Vanishing edge/infinity pools with water flowing over the edge of the pool, where it is captured and recycled back into the pool water, can give your home a serious wow factor, even more so in oceanfront properties, where they give the illusion that the pool water is blending seamlessly with the ocean.
Pools with one see-through wall are also de rigueur. While these normally frame the view, they can also look out on to your patio, says Dirk Louw from MacD Designer Pools. Pools with windows are another trend. Louw recently completed a pool in Clifton with a window into the wine cellar. (Keeping windows watertight is a challenge, he warns, so it has to be done correctly.)
‘Lap pools have been big news for a few years now, but I never tire of them,’ says landscape designer, Carrie Latimer. ‘Their long, skinny proportions create a striking feature and are generally less intrusive into the layout of a garden or patio.’
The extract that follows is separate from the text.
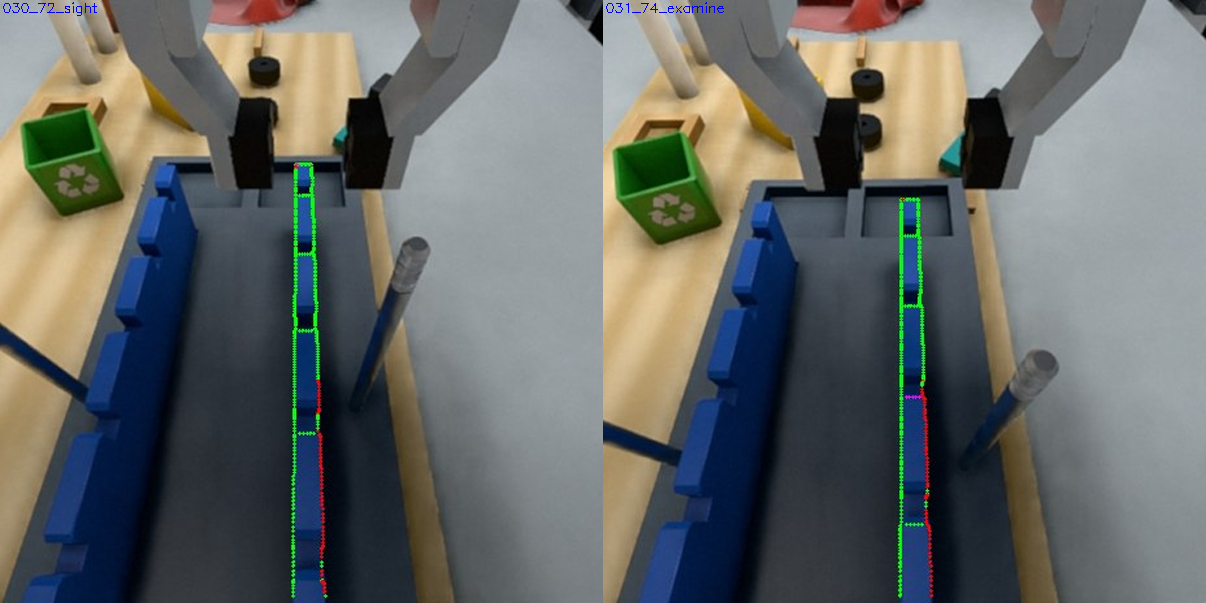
As an extension of your home, the focus is on creating a space where you can socialise and entertain, instead of just practise your breaststroke or watch the kids play Marco Polo. There are various ways to extend the use of your pool. When it comes to furnishing the pool area, the focus is again on giving the space the feel of an outdoor lounge with comfortable waterproof furniture. Daybeds remain immensely popular (Latime recommends adding some drapery to a daybed to add boutique appeal).
Integrated audio around the pool is a must if you like to entertain, says Hugo: ‘With well-designed audio, the speakers are arranged in such a way that the whole space has good background sound, without unpleasantly loud or dead spots.’
Fancy a sundowner? The way to soak with a tipple these days is on a martini seat. ‘Think of it as a slightly submerged daybed,’ says Hugo or a very large step (200 to 300 mm deep) where adults can sit or lie while having a chat and a drink. It’s also a great place for toddlers to paddle around in. Another trend is having an island deck in the middle of the pool, complete with a couple of loungers.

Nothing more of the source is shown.